The Adjudicating Authority relied on the Judgement passed by this Tribunal in Namdeo Ramchandra Patil and others vs. Vishal Ghisulal Jain (2022) wherein it was observed, "When we look into the provision of Section 5(8)(f) Explanation (i) and (ii), it is clear that pre-condition for a debt being a Financial Debt is disbursement against the time value of money and when any amount is raised from an allotment under real estate such transaction is also covered under Section 5(8)(f). The pre-condition for application of Explanation (i) of Section 5(8)(f) is raising of an amount from allottee. The present is not a case where an amount has been raised from the Appellants – the Landowners. The submission of the Appellant that they are allottees within the meaning of Section 2(d) of RERA Act does not make their transaction as a Financial Debt within the meaning of Section 5(8)(f)."
Looking into the terms and conditions of the development agreement, the Adjudicating Authority vide its order dated 3 November, 2022 removed the Landowner from the CoC as it concluded that the Appellant was not a financial creditor since no amount was disbursed for the time value of money based on which the Appellant can be held to be financial creditor.

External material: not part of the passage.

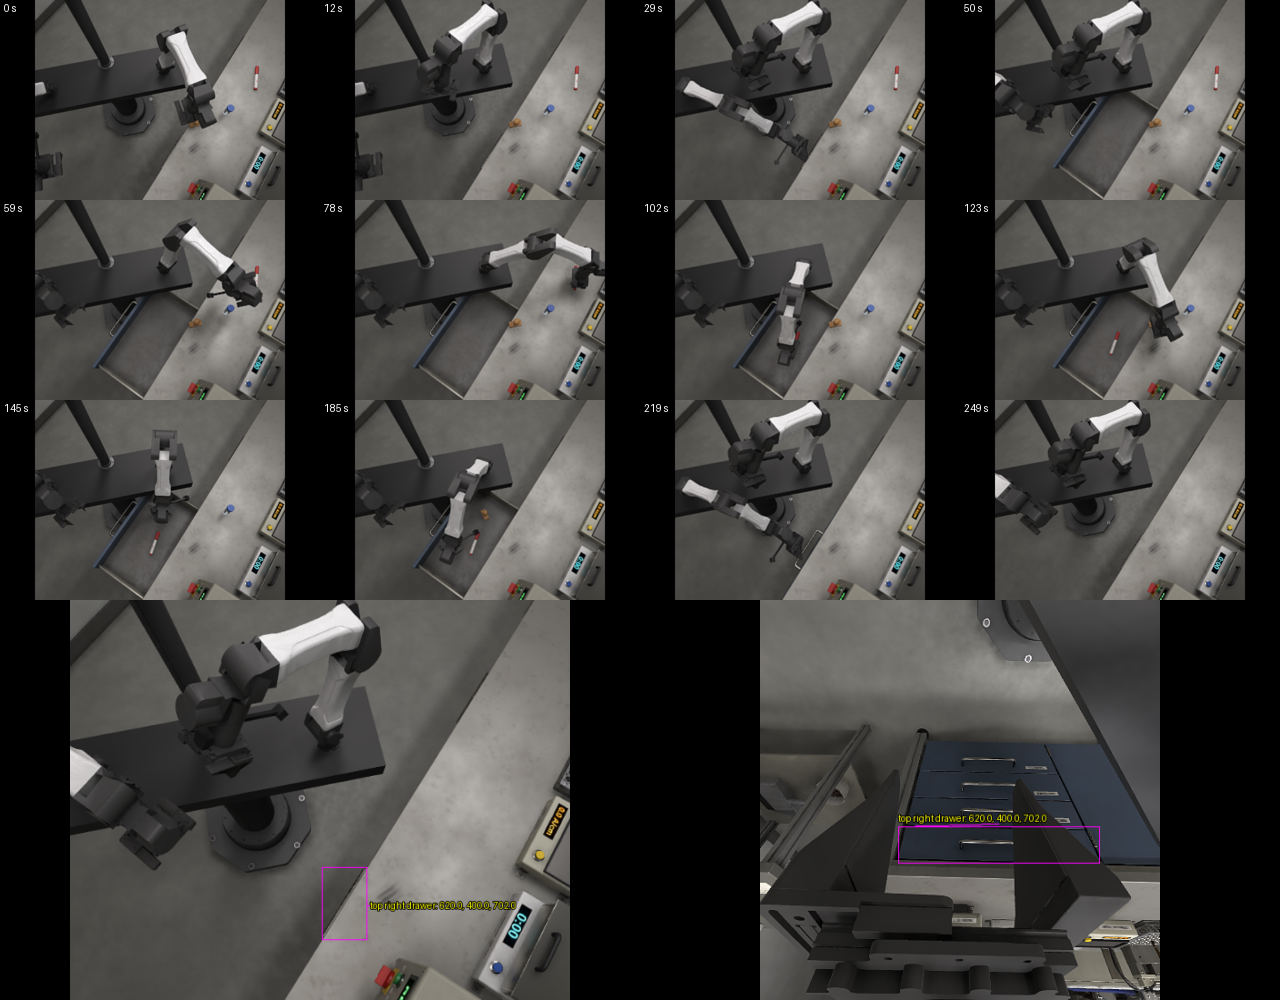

The Appellate Tribunal upheld the order passed by the Adjudicating Authority. It was of the view that the judgement passed in Namdeo Ramchandra Patil and others fully covered the issues and Adjudicating Authority had rightly referred to the Judgement holding that Appellant was not a financial creditor.
The Tribunal found that the terms and conditions of development agreement entered between the appellant and the corporate debtor, made it clear that the appellant was a collaborator in the development agreement and not a financial creditor. Since there was no disbursement for time value of money by the appellant within meaning of Section 5(8) of the IBC, the Appellate Tribunal dismissed the appeal.